Exciting Results Show Increased Awareness and First Indications of Behavior Change.
In collaboration with HRIDAY (Health Related Information Dissemination Amongst Youth), and supported by an educational grant from Merck and MSD India, we recently completed one year of the Diabetes Awareness and Prevention Education program among nearly 2,000 middle school students (9-13 years of age) in six schools in Delhi, India. Our goal was to encourage children to adopt healthy lifestyles – increasing physical activity and healthy eating habits, with the overall goal of helping them to prevent – or at least delay – the onset of chronic diseases like diabetes, heart disease and obesity later in life.
Our results from the first year are in. They show that when diabetes awareness and prevention messages are delivered to middle school children by trained teachers and peer-leaders using age-appropriate, creative and compelling educational modules, they are effective in increasing both awareness of diabetes and its seriousness, and interestingly, in bringing about behavior change.
We’re delighted to report that students demonstrated an increase in knowledge about healthy eating, physical activity, diabetes and its prevention. Some highlights:
- That unhealthy eating habits can put one at risk for diabetes was reported by 77.2% students after year 1, as compared to 65.4% at baseline.
- 61.3% after year 1 intervention reported that being physically inactive or not doing regular exercise can put one at risk of diabetes, versus 50.1% at baseline..
- More students (73.2%) after year 1 intervention, than at baseline (67.3%), reported that people with diabetes are more likely to develop heart disease, stroke, kidney and eye problems.
We also gathered important insights into children’s eating habits and physical activity, and demonstrated reductions in the consumption of carbonated drinks, fried snacks, sweets and chips after the intervention.
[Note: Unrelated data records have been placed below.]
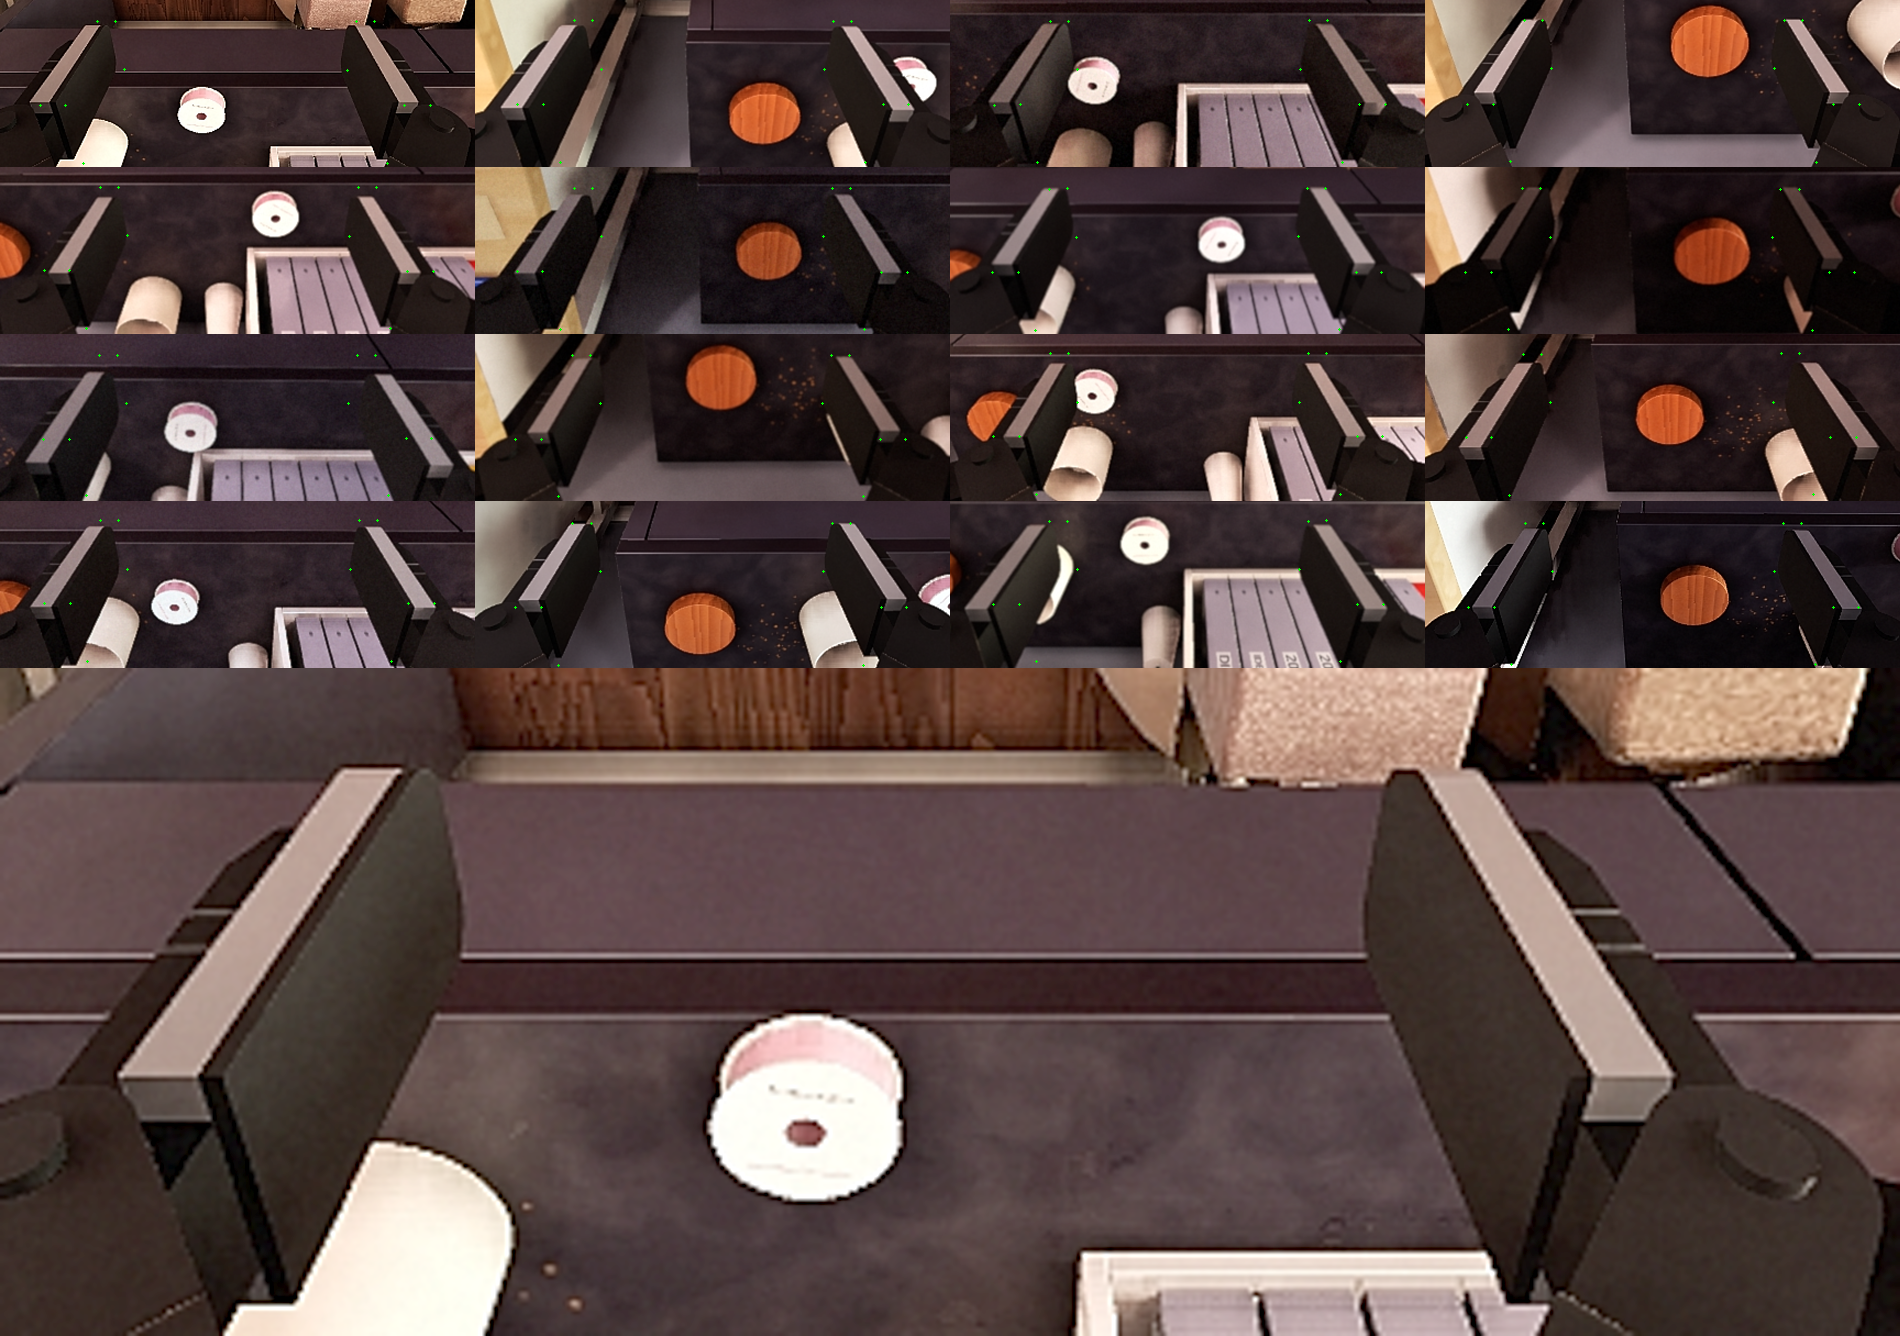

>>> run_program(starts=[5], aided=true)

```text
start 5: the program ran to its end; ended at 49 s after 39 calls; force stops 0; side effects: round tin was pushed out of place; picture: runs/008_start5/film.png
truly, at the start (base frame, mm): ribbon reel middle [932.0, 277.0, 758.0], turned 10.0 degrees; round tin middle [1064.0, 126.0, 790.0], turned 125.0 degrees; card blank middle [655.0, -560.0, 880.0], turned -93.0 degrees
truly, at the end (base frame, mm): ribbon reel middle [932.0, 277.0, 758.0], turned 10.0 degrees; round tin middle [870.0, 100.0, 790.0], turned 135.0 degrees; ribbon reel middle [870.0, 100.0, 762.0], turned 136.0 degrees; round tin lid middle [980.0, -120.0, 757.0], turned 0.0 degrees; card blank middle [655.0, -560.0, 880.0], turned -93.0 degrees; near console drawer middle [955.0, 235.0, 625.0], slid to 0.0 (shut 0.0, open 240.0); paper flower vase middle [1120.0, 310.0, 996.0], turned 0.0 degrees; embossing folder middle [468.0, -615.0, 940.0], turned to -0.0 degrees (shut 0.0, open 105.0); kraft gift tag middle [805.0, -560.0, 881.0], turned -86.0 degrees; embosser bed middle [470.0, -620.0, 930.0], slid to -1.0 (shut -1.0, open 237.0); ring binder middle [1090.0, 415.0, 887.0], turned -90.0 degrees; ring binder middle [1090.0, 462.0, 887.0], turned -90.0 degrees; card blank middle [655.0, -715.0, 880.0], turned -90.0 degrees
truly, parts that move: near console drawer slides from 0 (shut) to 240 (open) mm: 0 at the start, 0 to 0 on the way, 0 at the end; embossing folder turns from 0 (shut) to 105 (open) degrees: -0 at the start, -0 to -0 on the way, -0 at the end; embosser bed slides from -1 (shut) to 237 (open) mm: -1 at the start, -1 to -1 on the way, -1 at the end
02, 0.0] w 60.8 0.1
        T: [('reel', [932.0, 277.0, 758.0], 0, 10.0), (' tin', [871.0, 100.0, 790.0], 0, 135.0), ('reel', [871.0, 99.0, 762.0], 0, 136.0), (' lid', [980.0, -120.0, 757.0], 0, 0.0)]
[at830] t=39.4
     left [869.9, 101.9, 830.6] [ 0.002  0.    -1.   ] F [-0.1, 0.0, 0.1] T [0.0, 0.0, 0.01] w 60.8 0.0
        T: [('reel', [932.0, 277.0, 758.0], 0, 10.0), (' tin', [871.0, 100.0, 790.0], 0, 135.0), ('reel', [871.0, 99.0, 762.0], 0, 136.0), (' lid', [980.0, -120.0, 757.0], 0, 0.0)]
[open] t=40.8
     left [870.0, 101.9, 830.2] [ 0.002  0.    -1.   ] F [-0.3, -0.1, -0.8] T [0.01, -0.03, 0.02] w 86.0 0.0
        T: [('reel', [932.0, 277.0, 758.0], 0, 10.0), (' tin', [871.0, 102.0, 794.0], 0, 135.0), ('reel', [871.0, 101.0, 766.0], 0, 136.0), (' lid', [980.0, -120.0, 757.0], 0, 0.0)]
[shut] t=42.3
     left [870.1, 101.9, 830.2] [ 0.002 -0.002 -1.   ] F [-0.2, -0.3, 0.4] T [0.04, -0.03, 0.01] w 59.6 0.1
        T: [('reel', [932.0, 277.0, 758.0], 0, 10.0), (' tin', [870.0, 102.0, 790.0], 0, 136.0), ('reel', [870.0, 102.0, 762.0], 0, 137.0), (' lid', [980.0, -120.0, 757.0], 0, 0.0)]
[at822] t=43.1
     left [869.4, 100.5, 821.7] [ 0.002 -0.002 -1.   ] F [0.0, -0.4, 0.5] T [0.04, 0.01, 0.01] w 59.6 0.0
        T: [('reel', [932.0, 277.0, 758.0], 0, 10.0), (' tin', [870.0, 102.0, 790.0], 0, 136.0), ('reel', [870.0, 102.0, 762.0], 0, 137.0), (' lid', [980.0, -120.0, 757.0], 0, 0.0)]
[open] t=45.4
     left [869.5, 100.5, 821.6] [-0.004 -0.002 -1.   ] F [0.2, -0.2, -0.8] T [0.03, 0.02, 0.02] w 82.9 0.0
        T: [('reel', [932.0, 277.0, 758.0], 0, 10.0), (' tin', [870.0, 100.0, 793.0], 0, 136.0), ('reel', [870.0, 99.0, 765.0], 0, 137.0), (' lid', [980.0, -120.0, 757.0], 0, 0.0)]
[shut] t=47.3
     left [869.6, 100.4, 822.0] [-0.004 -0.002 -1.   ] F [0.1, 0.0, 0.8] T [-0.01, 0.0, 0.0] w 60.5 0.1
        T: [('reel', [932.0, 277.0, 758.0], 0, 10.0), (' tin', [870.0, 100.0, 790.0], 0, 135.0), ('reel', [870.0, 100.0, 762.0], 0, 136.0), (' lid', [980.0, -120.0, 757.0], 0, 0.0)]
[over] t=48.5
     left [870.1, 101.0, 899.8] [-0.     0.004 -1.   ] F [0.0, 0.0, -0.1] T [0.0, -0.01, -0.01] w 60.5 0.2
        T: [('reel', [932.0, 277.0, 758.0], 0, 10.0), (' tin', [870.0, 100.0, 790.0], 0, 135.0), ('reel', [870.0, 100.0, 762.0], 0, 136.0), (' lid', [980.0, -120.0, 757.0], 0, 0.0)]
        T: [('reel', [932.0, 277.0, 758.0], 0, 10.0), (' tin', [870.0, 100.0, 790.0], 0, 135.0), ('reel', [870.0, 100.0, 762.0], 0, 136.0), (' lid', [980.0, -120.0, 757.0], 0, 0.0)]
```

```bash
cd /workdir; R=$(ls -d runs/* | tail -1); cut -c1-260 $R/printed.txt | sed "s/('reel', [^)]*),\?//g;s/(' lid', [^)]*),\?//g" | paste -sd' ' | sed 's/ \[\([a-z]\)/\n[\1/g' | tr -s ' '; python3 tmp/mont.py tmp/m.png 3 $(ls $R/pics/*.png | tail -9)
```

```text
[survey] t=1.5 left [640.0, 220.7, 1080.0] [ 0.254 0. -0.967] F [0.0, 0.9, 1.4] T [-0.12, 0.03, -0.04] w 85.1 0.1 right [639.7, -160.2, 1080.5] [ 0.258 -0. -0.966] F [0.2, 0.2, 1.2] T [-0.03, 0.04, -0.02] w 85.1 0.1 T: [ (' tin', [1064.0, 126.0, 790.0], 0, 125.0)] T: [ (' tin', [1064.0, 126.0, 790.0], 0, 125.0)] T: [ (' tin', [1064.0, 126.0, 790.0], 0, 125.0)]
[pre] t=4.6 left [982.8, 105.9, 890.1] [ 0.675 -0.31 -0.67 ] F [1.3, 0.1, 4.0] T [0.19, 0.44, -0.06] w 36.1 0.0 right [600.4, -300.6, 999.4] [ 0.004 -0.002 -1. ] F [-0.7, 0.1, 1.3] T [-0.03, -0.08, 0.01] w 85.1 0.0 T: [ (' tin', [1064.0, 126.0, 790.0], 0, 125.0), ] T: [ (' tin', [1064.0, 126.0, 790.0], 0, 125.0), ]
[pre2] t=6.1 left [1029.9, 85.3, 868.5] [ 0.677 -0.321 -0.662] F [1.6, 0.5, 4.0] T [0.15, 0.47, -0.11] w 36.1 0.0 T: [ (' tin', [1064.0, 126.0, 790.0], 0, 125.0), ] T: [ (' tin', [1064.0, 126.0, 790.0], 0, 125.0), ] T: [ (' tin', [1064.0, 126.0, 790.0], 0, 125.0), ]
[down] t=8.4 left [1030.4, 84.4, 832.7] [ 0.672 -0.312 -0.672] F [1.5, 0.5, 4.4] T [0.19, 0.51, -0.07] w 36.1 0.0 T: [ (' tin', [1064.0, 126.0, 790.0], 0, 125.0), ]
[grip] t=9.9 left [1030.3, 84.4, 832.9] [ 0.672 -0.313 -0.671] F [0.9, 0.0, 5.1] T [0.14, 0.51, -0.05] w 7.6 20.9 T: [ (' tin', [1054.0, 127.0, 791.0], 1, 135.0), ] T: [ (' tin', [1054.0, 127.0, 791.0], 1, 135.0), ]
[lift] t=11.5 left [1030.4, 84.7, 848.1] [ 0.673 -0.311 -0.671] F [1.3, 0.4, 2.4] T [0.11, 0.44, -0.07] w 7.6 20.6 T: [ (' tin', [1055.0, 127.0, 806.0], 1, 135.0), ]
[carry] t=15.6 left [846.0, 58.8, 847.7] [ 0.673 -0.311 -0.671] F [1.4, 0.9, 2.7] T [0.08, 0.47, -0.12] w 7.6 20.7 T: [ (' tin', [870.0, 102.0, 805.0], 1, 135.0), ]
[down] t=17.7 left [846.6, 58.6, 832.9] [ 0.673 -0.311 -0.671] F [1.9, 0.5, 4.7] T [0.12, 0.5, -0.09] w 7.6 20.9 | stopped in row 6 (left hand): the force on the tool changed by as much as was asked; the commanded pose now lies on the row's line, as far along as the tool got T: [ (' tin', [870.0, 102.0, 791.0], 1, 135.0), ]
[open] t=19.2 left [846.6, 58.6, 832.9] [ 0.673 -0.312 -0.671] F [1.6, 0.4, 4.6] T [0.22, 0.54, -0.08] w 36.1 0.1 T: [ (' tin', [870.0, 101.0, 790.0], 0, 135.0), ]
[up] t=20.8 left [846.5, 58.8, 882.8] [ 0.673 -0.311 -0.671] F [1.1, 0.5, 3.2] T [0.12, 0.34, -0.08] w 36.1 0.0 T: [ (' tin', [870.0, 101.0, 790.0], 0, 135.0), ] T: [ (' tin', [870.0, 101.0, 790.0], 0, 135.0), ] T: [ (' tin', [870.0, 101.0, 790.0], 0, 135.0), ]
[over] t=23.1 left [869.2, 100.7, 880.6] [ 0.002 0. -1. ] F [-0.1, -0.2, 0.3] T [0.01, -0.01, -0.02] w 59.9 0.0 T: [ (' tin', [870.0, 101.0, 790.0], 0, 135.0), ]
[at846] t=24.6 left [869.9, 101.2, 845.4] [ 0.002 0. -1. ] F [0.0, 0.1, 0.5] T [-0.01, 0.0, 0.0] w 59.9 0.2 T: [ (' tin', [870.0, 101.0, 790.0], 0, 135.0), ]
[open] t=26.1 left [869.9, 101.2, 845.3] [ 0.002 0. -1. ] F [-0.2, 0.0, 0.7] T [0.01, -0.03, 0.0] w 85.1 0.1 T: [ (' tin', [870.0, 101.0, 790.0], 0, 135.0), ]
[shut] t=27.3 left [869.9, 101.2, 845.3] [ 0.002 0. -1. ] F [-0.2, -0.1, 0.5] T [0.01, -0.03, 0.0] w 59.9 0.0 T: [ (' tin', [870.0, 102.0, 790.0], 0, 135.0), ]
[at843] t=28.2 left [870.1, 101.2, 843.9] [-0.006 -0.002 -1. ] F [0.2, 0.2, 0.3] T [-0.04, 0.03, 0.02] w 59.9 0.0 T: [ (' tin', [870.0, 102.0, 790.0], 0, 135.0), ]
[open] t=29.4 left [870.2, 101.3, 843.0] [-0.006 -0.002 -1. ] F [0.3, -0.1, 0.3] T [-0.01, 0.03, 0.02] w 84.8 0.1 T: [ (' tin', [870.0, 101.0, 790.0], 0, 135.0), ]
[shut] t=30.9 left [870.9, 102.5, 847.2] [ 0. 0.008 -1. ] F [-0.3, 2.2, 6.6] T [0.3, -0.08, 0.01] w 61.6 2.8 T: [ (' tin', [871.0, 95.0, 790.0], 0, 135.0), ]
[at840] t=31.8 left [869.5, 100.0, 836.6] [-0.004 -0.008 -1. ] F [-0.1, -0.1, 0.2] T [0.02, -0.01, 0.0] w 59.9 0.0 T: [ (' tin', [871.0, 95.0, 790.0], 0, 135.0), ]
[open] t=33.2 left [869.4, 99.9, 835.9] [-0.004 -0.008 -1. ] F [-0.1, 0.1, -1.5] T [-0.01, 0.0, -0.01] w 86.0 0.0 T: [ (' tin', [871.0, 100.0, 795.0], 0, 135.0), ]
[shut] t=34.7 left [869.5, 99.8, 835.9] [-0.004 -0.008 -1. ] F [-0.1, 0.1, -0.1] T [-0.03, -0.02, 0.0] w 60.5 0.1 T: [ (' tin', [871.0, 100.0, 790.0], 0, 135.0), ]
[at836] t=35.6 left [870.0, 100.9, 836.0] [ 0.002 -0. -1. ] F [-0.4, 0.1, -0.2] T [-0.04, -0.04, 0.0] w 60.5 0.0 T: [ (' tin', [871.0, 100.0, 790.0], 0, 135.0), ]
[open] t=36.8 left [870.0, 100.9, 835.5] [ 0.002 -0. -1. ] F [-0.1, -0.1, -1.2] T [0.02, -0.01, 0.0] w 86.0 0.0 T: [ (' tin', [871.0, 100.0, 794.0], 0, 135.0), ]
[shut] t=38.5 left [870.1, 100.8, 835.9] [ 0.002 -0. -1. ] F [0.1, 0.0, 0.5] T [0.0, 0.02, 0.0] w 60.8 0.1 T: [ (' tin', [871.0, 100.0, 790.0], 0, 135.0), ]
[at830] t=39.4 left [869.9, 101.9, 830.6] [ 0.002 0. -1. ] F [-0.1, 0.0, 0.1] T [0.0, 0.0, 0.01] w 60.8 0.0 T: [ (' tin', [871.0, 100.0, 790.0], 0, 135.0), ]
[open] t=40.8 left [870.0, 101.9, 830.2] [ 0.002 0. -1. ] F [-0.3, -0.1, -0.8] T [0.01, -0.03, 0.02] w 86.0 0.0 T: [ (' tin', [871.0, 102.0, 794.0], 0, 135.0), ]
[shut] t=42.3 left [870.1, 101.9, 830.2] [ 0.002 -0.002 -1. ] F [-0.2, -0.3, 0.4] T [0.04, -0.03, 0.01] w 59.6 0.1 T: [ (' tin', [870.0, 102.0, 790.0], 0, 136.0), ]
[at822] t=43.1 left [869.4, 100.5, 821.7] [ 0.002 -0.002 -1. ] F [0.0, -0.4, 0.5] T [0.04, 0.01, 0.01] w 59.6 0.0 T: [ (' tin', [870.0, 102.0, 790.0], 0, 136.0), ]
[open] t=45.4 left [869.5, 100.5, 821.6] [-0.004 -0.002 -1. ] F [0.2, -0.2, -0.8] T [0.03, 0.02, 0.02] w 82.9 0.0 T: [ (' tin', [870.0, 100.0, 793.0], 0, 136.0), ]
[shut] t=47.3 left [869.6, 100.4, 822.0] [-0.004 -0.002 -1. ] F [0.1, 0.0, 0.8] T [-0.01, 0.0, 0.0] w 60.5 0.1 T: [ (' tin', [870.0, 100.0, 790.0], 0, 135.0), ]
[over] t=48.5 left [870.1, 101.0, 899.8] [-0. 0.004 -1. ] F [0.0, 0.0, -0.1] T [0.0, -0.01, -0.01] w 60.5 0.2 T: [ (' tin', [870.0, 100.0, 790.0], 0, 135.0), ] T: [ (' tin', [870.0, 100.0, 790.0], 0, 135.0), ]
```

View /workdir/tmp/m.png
For example:
- 15.6% at baseline consumed carbonated drinks daily, vs. 8.9% at year 1.
- Those who preferred fruit chaat (lower calorie fresh fruit snack) over aloo tikki (pan-fried potato patties) increased from 60.3% at baseline to 68.9% students after year 1.
- 44.1% of children reported going out and playing with friends during their leisure time, vs 35.1% at baseline.
- 68.5% of the students after intervention reported that they climbed stairs when going to somebody’s house located anywhere between 2nd floor and 5th floor of a building as compared to 56.8% students at baseline (p< 0.001).
“These results show proof that we can change behavior in the school setting, and intervene to change children’s eating habits. If we can make these lifestyle changes sustainable we will have made meaningful public health impact by steering at least these 2,000 children towards healthy futures,” said Nalini Saligram, Arogya World’s founder. “The 2011 school program has been gratifying, and a good step forward for Arogya World.”
A Little Background
According to the WHO, 80% of diabetes and heart disease and 40% of cancers can be prevented with healthy eating, increasing physical activity and stopping tobacco. India has a particularly huge diabetes problem (50 million Indians have diabetes and Indians get the disease 10 years earlier than Western counterparts), and because so much of the population is young (50% of India below age 25), we wanted to evaluate whether a schools-based education program would be effective in increasing adoption of healthier lifestyles – reaching children before their lifestyle habits are fully set.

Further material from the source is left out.